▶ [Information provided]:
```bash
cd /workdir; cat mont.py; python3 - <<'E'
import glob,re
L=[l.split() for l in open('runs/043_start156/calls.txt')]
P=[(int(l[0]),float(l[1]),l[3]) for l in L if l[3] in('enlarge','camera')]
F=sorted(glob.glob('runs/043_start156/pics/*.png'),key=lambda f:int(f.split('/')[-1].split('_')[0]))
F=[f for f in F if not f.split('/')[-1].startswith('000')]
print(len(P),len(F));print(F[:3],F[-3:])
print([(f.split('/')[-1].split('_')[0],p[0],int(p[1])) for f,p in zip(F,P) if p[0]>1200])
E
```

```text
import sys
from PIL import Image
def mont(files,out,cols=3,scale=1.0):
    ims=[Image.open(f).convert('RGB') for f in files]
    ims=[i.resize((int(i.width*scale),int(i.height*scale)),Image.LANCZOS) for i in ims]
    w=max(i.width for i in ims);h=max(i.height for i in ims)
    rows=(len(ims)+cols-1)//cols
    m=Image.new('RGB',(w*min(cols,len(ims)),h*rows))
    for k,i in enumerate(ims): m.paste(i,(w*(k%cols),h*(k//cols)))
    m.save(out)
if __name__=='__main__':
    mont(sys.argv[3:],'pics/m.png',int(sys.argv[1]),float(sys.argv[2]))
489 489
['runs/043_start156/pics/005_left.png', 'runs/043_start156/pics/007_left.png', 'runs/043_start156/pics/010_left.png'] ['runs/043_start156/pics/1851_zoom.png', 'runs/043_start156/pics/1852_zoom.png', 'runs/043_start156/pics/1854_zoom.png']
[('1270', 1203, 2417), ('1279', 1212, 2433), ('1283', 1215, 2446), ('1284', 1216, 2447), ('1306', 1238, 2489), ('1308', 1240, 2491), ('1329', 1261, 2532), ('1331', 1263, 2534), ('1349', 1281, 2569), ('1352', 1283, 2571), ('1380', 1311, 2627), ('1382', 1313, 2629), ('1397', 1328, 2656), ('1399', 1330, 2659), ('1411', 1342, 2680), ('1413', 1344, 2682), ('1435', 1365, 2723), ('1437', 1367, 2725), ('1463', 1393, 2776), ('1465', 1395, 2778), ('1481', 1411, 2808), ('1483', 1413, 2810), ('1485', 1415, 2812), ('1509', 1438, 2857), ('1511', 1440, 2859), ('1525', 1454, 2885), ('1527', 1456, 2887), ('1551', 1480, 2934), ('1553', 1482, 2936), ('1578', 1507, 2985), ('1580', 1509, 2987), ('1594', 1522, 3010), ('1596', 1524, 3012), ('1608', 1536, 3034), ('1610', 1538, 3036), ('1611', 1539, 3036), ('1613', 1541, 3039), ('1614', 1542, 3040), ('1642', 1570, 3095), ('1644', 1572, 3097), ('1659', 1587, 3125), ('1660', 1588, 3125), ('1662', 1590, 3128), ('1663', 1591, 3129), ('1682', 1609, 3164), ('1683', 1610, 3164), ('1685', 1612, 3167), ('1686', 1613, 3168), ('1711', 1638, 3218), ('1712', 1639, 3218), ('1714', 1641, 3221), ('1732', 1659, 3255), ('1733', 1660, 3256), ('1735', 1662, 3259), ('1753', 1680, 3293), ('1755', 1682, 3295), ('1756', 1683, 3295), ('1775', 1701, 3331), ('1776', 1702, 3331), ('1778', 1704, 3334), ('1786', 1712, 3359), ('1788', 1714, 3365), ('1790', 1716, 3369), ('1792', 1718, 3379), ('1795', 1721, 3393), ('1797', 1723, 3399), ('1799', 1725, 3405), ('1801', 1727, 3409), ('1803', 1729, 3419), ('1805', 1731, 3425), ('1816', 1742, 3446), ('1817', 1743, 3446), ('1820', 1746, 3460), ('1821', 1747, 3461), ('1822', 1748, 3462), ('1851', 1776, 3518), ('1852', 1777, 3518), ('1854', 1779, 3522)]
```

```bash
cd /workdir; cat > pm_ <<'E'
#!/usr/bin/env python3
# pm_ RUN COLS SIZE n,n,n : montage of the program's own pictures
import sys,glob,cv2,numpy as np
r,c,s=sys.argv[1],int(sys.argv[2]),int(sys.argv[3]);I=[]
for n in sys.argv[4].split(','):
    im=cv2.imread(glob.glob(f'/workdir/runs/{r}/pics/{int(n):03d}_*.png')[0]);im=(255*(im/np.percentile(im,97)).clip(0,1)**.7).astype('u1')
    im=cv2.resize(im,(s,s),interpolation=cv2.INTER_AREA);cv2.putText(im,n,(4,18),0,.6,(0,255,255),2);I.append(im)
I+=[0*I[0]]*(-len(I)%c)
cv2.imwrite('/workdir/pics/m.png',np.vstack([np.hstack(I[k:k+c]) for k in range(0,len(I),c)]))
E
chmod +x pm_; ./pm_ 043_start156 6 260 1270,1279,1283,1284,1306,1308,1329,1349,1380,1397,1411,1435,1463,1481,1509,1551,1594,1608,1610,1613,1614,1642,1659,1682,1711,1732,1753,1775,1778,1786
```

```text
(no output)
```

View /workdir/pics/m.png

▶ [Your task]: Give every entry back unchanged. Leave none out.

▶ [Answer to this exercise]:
```bash
cd /workdir; cat mont.py; python3 - <<'E'
import glob,re
L=[l.split() for l in open('runs/043_start156/calls.txt')]
P=[(int(l[0]),float(l[1]),l[3]) for l in L if l[3] in('enlarge','camera')]
F=sorted(glob.glob('runs/043_start156/pics/*.png'),key=lambda f:int(f.split('/')[-1].split('_')[0]))
F=[f for f in F if not f.split('/')[-1].startswith('000')]
print(len(P),len(F));print(F[:3],F[-3:])
print([(f.split('/')[-1].split('_')[0],p[0],int(p[1])) for f,p in zip(F,P) if p[0]>1200])
E
```

```text
import sys
from PIL import Image
def mont(files,out,cols=3,scale=1.0):
    ims=[Image.open(f).convert('RGB') for f in files]
    ims=[i.resize((int(i.width*scale),int(i.height*scale)),Image.LANCZOS) for i in ims]
    w=max(i.width for i in ims);h=max(i.height for i in ims)
    rows=(len(ims)+cols-1)//cols
    m=Image.new('RGB',(w*min(cols,len(ims)),h*rows))
    for k,i in enumerate(ims): m.paste(i,(w*(k%cols),h*(k//cols)))
    m.save(out)
if __name__=='__main__':
    mont(sys.argv[3:],'pics/m.png',int(sys.argv[1]),float(sys.argv[2]))
489 489
['runs/043_start156/pics/005_left.png', 'runs/043_start156/pics/007_left.png', 'runs/043_start156/pics/010_left.png'] ['runs/043_start156/pics/1851_zoom.png', 'runs/043_start156/pics/1852_zoom.png', 'runs/043_start156/pics/1854_zoom.png']
[('1270', 1203, 2417), ('1279', 1212, 2433), ('1283', 1215, 2446), ('1284', 1216, 2447), ('1306', 1238, 2489), ('1308', 1240, 2491), ('1329', 1261, 2532), ('1331', 1263, 2534), ('1349', 1281, 2569), ('1352', 1283, 2571), ('1380', 1311, 2627), ('1382', 1313, 2629), ('1397', 1328, 2656), ('1399', 1330, 2659), ('1411', 1342, 2680), ('1413', 1344, 2682), ('1435', 1365, 2723), ('1437', 1367, 2725), ('1463', 1393, 2776), ('1465', 1395, 2778), ('1481', 1411, 2808), ('1483', 1413, 2810), ('1485', 1415, 2812), ('1509', 1438, 2857), ('1511', 1440, 2859), ('1525', 1454, 2885), ('1527', 1456, 2887), ('1551', 1480, 2934), ('1553', 1482, 2936), ('1578', 1507, 2985), ('1580', 1509, 2987), ('1594', 1522, 3010), ('1596', 1524, 3012), ('1608', 1536, 3034), ('1610', 1538, 3036), ('1611', 1539, 3036), ('1613', 1541, 3039), ('1614', 1542, 3040), ('1642', 1570, 3095), ('1644', 1572, 3097), ('1659', 1587, 3125), ('1660', 1588, 3125), ('1662', 1590, 3128), ('1663', 1591, 3129), ('1682', 1609, 3164), ('1683', 1610, 3164), ('1685', 1612, 3167), ('1686', 1613, 3168), ('1711', 1638, 3218), ('1712', 1639, 3218), ('1714', 1641, 3221), ('1732', 1659, 3255), ('1733', 1660, 3256), ('1735', 1662, 3259), ('1753', 1680, 3293), ('1755', 1682, 3295), ('1756', 1683, 3295), ('1775', 1701, 3331), ('1776', 1702, 3331), ('1778', 1704, 3334), ('1786', 1712, 3359), ('1788', 1714, 3365), ('1790', 1716, 3369), ('1792', 1718, 3379), ('1795', 1721, 3393), ('1797', 1723, 3399), ('1799', 1725, 3405), ('1801', 1727, 3409), ('1803', 1729, 3419), ('1805', 1731, 3425), ('1816', 1742, 3446), ('1817', 1743, 3446), ('1820', 1746, 3460), ('1821', 1747, 3461), ('1822', 1748, 3462), ('1851', 1776, 3518), ('1852', 1777, 3518), ('1854', 1779, 3522)]
```

```bash
cd /workdir; cat > pm_ <<'E'
#!/usr/bin/env python3
# pm_ RUN COLS SIZE n,n,n : montage of the program's own pictures
import sys,glob,cv2,numpy as np
r,c,s=sys.argv[1],int(sys.argv[2]),int(sys.argv[3]);I=[]
for n in sys.argv[4].split(','):
    im=cv2.imread(glob.glob(f'/workdir/runs/{r}/pics/{int(n):03d}_*.png')[0]);im=(255*(im/np.percentile(im,97)).clip(0,1)**.7).astype('u1')
    im=cv2.resize(im,(s,s),interpolation=cv2.INTER_AREA);cv2.putText(im,n,(4,18),0,.6,(0,255,255),2);I.append(im)
I+=[0*I[0]]*(-len(I)%c)
cv2.imwrite('/workdir/pics/m.png',np.vstack([np.hstack(I[k:k+c]) for k in range(0,len(I),c)]))
E
chmod +x pm_; ./pm_ 043_start156 6 260 1270,1279,1283,1284,1306,1308,1329,1349,1380,1397,1411,1435,1463,1481,1509,1551,1594,1608,1610,1613,1614,1642,1659,1682,1711,1732,1753,1775,1778,1786
```

```text
(no output)
```

View /workdir/pics/m.png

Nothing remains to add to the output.